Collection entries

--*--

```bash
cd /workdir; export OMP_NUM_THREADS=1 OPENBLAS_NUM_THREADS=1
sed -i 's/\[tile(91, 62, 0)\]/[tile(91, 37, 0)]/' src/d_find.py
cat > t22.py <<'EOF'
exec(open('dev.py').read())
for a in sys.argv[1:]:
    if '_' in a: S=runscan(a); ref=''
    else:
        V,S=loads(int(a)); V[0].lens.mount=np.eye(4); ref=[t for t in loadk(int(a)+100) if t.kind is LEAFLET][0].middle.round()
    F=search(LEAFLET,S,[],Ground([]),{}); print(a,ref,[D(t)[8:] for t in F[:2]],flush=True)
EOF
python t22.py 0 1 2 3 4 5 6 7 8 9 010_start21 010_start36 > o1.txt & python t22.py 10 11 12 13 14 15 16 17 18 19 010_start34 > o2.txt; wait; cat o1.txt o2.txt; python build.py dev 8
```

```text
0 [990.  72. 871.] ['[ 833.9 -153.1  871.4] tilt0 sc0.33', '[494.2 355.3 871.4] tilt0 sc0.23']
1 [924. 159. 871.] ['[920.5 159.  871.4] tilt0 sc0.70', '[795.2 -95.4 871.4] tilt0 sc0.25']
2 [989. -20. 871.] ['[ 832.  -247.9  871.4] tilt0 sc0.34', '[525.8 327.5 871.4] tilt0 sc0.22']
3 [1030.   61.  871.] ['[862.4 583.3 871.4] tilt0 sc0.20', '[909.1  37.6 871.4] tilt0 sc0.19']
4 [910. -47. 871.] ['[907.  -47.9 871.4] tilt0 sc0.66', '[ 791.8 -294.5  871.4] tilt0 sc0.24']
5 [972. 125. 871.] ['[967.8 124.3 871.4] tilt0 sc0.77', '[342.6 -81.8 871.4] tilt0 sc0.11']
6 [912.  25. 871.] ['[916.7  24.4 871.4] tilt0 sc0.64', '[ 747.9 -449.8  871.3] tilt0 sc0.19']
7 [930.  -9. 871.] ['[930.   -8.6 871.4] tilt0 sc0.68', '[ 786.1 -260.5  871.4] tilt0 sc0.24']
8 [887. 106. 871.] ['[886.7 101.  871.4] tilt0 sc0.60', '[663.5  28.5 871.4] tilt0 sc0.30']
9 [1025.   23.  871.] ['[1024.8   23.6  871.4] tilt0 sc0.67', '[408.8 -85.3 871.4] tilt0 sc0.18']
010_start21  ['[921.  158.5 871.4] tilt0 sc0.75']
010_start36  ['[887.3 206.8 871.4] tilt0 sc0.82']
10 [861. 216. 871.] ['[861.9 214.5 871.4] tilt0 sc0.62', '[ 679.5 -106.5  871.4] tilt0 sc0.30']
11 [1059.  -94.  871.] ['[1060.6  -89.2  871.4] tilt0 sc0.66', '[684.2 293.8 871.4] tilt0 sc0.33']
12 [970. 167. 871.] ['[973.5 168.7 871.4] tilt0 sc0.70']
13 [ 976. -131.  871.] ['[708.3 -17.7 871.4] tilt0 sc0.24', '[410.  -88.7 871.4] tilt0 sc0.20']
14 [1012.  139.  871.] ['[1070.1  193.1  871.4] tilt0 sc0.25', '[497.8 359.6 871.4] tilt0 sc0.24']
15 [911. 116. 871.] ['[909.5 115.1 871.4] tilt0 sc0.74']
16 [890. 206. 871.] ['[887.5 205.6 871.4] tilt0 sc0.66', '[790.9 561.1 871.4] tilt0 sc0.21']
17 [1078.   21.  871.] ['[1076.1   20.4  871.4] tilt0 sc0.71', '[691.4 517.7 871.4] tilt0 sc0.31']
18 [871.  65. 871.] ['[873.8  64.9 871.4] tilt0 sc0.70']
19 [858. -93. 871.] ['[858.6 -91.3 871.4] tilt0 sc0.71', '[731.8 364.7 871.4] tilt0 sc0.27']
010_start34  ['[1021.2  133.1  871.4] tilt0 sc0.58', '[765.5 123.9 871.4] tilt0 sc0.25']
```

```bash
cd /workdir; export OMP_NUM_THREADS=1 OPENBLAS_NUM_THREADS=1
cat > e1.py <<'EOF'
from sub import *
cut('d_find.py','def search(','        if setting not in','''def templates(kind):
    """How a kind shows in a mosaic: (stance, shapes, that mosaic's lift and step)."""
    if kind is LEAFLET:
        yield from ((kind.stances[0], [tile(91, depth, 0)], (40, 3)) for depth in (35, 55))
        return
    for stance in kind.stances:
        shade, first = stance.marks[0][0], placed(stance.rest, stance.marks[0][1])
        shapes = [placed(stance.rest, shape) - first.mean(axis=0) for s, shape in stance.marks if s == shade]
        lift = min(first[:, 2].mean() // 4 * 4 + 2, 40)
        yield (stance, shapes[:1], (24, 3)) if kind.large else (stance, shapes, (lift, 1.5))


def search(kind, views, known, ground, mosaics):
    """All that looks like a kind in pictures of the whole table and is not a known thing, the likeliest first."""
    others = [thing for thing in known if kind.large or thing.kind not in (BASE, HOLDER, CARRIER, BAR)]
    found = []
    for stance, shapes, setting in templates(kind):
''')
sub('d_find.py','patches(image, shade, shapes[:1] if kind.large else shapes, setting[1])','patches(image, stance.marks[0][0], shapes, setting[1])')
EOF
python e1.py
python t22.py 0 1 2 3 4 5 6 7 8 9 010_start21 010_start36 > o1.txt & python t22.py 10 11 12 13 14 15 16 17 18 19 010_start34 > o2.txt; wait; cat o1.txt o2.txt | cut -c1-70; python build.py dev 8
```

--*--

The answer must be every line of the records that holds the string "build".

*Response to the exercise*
python t22.py 0 1 2 3 4 5 6 7 8 9 010_start21 010_start36 > o1.txt & python t22.py 10 11 12 13 14 15 16 17 18 19 010_start34 > o2.txt; wait; cat o1.txt o2.txt; python build.py dev 8
python t22.py 0 1 2 3 4 5 6 7 8 9 010_start21 010_start36 > o1.txt & python t22.py 10 11 12 13 14 15 16 17 18 19 010_start34 > o2.txt; wait; cat o1.txt o2.txt | cut -c1-70; python build.py dev 8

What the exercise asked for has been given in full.